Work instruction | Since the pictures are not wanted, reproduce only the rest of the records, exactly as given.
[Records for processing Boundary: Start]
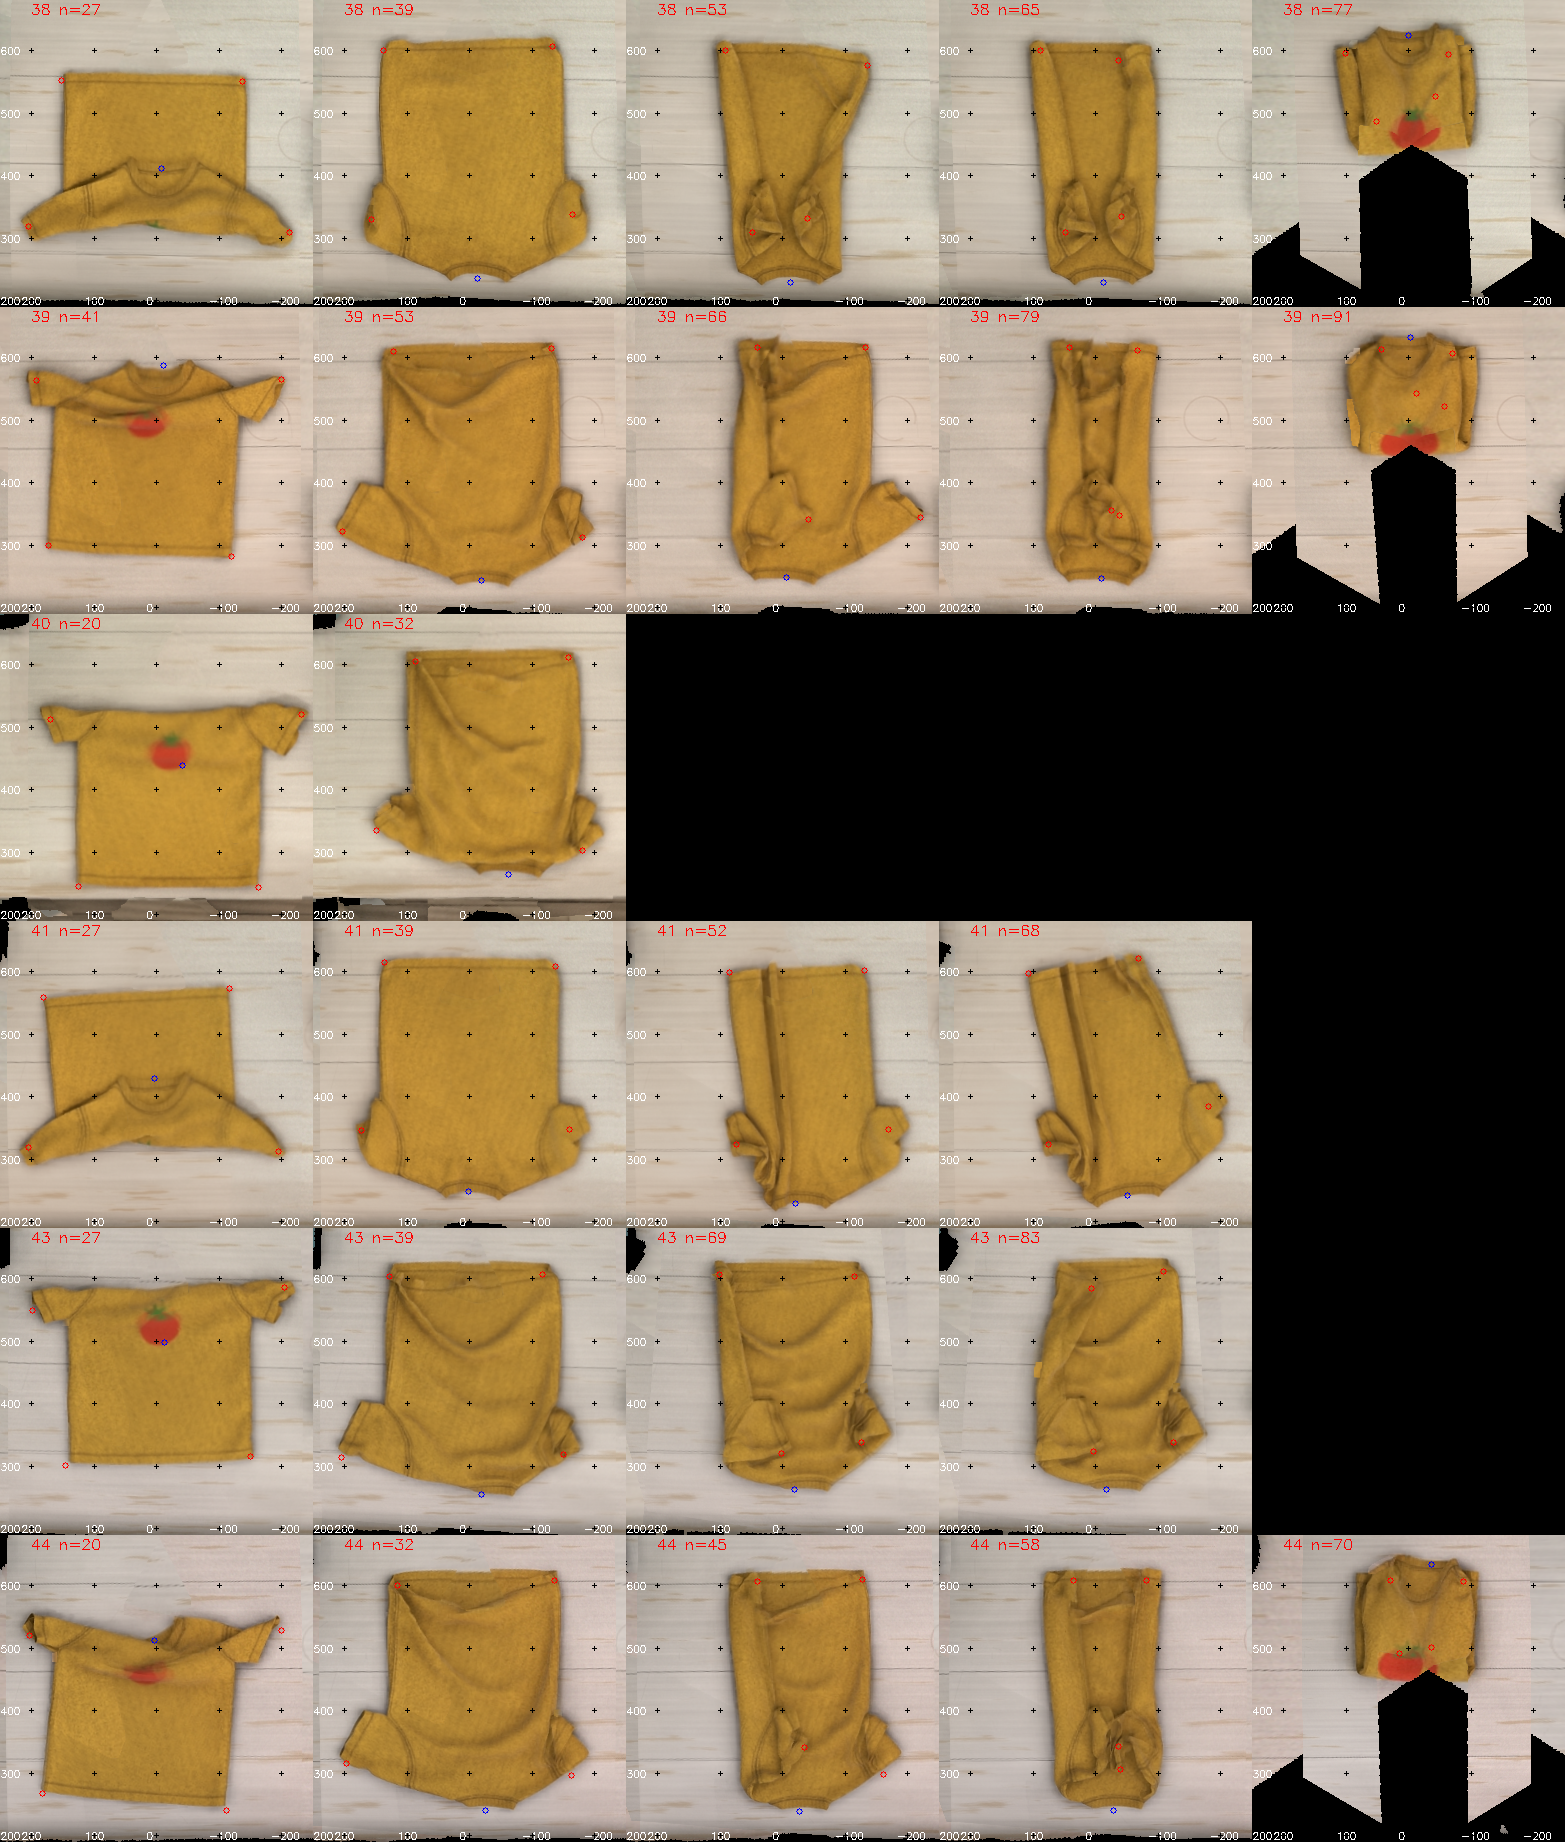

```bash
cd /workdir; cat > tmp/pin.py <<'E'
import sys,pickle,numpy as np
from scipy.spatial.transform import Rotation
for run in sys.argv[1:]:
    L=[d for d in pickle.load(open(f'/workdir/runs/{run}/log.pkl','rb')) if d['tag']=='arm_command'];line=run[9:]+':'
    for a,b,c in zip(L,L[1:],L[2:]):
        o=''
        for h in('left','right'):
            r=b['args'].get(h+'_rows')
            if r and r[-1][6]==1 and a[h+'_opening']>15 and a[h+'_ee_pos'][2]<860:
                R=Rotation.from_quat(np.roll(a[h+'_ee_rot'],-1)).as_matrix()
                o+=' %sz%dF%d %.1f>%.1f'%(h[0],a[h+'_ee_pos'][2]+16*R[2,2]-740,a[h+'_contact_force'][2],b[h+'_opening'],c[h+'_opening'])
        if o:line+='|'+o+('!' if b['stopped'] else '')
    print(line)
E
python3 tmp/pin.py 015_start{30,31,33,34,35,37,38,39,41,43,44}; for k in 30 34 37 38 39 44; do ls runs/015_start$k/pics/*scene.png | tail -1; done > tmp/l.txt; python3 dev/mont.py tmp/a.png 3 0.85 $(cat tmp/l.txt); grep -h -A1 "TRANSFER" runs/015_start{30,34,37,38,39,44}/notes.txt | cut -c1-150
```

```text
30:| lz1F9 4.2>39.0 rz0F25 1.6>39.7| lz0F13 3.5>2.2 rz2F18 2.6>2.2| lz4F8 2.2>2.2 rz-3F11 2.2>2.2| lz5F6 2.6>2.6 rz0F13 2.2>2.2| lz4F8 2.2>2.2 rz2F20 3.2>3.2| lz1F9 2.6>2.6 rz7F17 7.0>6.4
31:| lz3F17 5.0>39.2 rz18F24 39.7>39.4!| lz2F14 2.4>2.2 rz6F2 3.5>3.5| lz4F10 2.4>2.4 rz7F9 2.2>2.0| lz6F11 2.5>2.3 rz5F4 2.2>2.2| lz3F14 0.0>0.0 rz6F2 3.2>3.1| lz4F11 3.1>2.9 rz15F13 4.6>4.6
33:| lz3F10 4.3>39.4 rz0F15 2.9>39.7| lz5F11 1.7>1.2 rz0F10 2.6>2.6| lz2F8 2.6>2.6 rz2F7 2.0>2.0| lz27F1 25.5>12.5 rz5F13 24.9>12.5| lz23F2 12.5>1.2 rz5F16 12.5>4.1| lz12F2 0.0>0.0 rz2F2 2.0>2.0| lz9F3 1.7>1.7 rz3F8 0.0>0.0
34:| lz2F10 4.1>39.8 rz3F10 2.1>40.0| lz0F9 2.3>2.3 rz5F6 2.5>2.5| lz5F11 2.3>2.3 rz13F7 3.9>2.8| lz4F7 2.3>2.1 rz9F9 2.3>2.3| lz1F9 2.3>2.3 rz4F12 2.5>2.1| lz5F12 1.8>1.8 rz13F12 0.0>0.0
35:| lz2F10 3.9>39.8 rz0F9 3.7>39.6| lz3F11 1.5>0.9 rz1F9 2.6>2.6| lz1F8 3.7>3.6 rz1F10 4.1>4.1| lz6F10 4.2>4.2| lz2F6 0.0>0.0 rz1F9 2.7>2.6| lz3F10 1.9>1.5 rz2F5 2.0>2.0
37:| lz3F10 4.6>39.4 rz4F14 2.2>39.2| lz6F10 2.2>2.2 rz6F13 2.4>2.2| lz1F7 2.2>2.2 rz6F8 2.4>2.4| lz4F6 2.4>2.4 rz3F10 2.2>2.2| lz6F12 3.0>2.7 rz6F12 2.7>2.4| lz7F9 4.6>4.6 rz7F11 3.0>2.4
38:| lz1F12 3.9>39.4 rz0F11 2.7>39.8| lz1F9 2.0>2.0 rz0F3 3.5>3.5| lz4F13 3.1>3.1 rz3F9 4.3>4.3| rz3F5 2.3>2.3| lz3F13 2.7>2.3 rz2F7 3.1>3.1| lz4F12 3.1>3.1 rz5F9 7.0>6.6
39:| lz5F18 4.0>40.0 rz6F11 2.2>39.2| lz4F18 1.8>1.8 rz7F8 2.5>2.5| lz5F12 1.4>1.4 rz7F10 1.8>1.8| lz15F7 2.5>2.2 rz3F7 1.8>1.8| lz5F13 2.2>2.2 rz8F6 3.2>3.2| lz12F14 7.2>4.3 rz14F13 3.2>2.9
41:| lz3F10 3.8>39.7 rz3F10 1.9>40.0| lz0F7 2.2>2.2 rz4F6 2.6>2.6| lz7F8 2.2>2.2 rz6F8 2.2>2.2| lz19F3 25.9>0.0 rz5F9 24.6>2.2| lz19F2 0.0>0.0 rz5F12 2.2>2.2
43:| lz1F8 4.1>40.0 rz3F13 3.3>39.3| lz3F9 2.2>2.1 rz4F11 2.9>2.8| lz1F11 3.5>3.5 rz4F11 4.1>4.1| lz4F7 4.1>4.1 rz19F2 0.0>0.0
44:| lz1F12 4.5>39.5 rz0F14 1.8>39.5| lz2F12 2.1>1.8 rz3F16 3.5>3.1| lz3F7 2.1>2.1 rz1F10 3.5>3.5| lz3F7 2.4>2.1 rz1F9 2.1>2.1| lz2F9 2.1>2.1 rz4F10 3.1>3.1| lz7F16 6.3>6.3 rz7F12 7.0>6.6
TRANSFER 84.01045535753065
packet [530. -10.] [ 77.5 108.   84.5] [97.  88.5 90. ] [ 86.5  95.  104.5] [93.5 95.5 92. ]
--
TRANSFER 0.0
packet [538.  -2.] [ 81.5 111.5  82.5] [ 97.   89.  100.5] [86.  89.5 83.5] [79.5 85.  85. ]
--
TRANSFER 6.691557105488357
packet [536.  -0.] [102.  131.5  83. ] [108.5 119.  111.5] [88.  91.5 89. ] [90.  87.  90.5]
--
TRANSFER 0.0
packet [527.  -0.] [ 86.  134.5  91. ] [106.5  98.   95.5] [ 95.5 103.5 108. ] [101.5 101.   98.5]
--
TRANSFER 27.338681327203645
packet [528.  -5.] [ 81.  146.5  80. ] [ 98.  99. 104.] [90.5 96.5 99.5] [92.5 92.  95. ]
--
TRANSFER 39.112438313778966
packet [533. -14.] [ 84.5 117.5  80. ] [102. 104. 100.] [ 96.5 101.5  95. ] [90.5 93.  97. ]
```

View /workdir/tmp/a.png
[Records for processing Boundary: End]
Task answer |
```bash
cd /workdir; cat > tmp/pin.py <<'E'
import sys,pickle,numpy as np
from scipy.spatial.transform import Rotation
for run in sys.argv[1:]:
    L=[d for d in pickle.load(open(f'/workdir/runs/{run}/log.pkl','rb')) if d['tag']=='arm_command'];line=run[9:]+':'
    for a,b,c in zip(L,L[1:],L[2:]):
        o=''
        for h in('left','right'):
            r=b['args'].get(h+'_rows')
            if r and r[-1][6]==1 and a[h+'_opening']>15 and a[h+'_ee_pos'][2]<860:
                R=Rotation.from_quat(np.roll(a[h+'_ee_rot'],-1)).as_matrix()
                o+=' %sz%dF%d %.1f>%.1f'%(h[0],a[h+'_ee_pos'][2]+16*R[2,2]-740,a[h+'_contact_force'][2],b[h+'_opening'],c[h+'_opening'])
        if o:line+='|'+o+('!' if b['stopped'] else '')
    print(line)
E
python3 tmp/pin.py 015_start{30,31,33,34,35,37,38,39,41,43,44}; for k in 30 34 37 38 39 44; do ls runs/015_start$k/pics/*scene.png | tail -1; done > tmp/l.txt; python3 dev/mont.py tmp/a.png 3 0.85 $(cat tmp/l.txt); grep -h -A1 "TRANSFER" runs/015_start{30,34,37,38,39,44}/notes.txt | cut -c1-150
```

```text
30:| lz1F9 4.2>39.0 rz0F25 1.6>39.7| lz0F13 3.5>2.2 rz2F18 2.6>2.2| lz4F8 2.2>2.2 rz-3F11 2.2>2.2| lz5F6 2.6>2.6 rz0F13 2.2>2.2| lz4F8 2.2>2.2 rz2F20 3.2>3.2| lz1F9 2.6>2.6 rz7F17 7.0>6.4
31:| lz3F17 5.0>39.2 rz18F24 39.7>39.4!| lz2F14 2.4>2.2 rz6F2 3.5>3.5| lz4F10 2.4>2.4 rz7F9 2.2>2.0| lz6F11 2.5>2.3 rz5F4 2.2>2.2| lz3F14 0.0>0.0 rz6F2 3.2>3.1| lz4F11 3.1>2.9 rz15F13 4.6>4.6
33:| lz3F10 4.3>39.4 rz0F15 2.9>39.7| lz5F11 1.7>1.2 rz0F10 2.6>2.6| lz2F8 2.6>2.6 rz2F7 2.0>2.0| lz27F1 25.5>12.5 rz5F13 24.9>12.5| lz23F2 12.5>1.2 rz5F16 12.5>4.1| lz12F2 0.0>0.0 rz2F2 2.0>2.0| lz9F3 1.7>1.7 rz3F8 0.0>0.0
34:| lz2F10 4.1>39.8 rz3F10 2.1>40.0| lz0F9 2.3>2.3 rz5F6 2.5>2.5| lz5F11 2.3>2.3 rz13F7 3.9>2.8| lz4F7 2.3>2.1 rz9F9 2.3>2.3| lz1F9 2.3>2.3 rz4F12 2.5>2.1| lz5F12 1.8>1.8 rz13F12 0.0>0.0
35:| lz2F10 3.9>39.8 rz0F9 3.7>39.6| lz3F11 1.5>0.9 rz1F9 2.6>2.6| lz1F8 3.7>3.6 rz1F10 4.1>4.1| lz6F10 4.2>4.2| lz2F6 0.0>0.0 rz1F9 2.7>2.6| lz3F10 1.9>1.5 rz2F5 2.0>2.0
37:| lz3F10 4.6>39.4 rz4F14 2.2>39.2| lz6F10 2.2>2.2 rz6F13 2.4>2.2| lz1F7 2.2>2.2 rz6F8 2.4>2.4| lz4F6 2.4>2.4 rz3F10 2.2>2.2| lz6F12 3.0>2.7 rz6F12 2.7>2.4| lz7F9 4.6>4.6 rz7F11 3.0>2.4
38:| lz1F12 3.9>39.4 rz0F11 2.7>39.8| lz1F9 2.0>2.0 rz0F3 3.5>3.5| lz4F13 3.1>3.1 rz3F9 4.3>4.3| rz3F5 2.3>2.3| lz3F13 2.7>2.3 rz2F7 3.1>3.1| lz4F12 3.1>3.1 rz5F9 7.0>6.6
39:| lz5F18 4.0>40.0 rz6F11 2.2>39.2| lz4F18 1.8>1.8 rz7F8 2.5>2.5| lz5F12 1.4>1.4 rz7F10 1.8>1.8| lz15F7 2.5>2.2 rz3F7 1.8>1.8| lz5F13 2.2>2.2 rz8F6 3.2>3.2| lz12F14 7.2>4.3 rz14F13 3.2>2.9
41:| lz3F10 3.8>39.7 rz3F10 1.9>40.0| lz0F7 2.2>2.2 rz4F6 2.6>2.6| lz7F8 2.2>2.2 rz6F8 2.2>2.2| lz19F3 25.9>0.0 rz5F9 24.6>2.2| lz19F2 0.0>0.0 rz5F12 2.2>2.2
43:| lz1F8 4.1>40.0 rz3F13 3.3>39.3| lz3F9 2.2>2.1 rz4F11 2.9>2.8| lz1F11 3.5>3.5 rz4F11 4.1>4.1| lz4F7 4.1>4.1 rz19F2 0.0>0.0
44:| lz1F12 4.5>39.5 rz0F14 1.8>39.5| lz2F12 2.1>1.8 rz3F16 3.5>3.1| lz3F7 2.1>2.1 rz1F10 3.5>3.5| lz3F7 2.4>2.1 rz1F9 2.1>2.1| lz2F9 2.1>2.1 rz4F10 3.1>3.1| lz7F16 6.3>6.3 rz7F12 7.0>6.6
TRANSFER 84.01045535753065
packet [530. -10.] [ 77.5 108.   84.5] [97.  88.5 90. ] [ 86.5  95.  104.5] [93.5 95.5 92. ]
--
TRANSFER 0.0
packet [538.  -2.] [ 81.5 111.5  82.5] [ 97.   89.  100.5] [86.  89.5 83.5] [79.5 85.  85. ]
--
TRANSFER 6.691557105488357
packet [536.  -0.] [102.  131.5  83. ] [108.5 119.  111.5] [88.  91.5 89. ] [90.  87.  90.5]
--
TRANSFER 0.0
packet [527.  -0.] [ 86.  134.5  91. ] [106.5  98.   95.5] [ 95.5 103.5 108. ] [101.5 101.   98.5]
--
TRANSFER 27.338681327203645
packet [528.  -5.] [ 81.  146.5  80. ] [ 98.  99. 104.] [90.5 96.5 99.5] [92.5 92.  95. ]
--
TRANSFER 39.112438313778966
packet [533. -14.] [ 84.5 117.5  80. ] [102. 104. 100.] [ 96.5 101.5  95. ] [90.5 93.  97. ]
```

View /workdir/tmp/a.png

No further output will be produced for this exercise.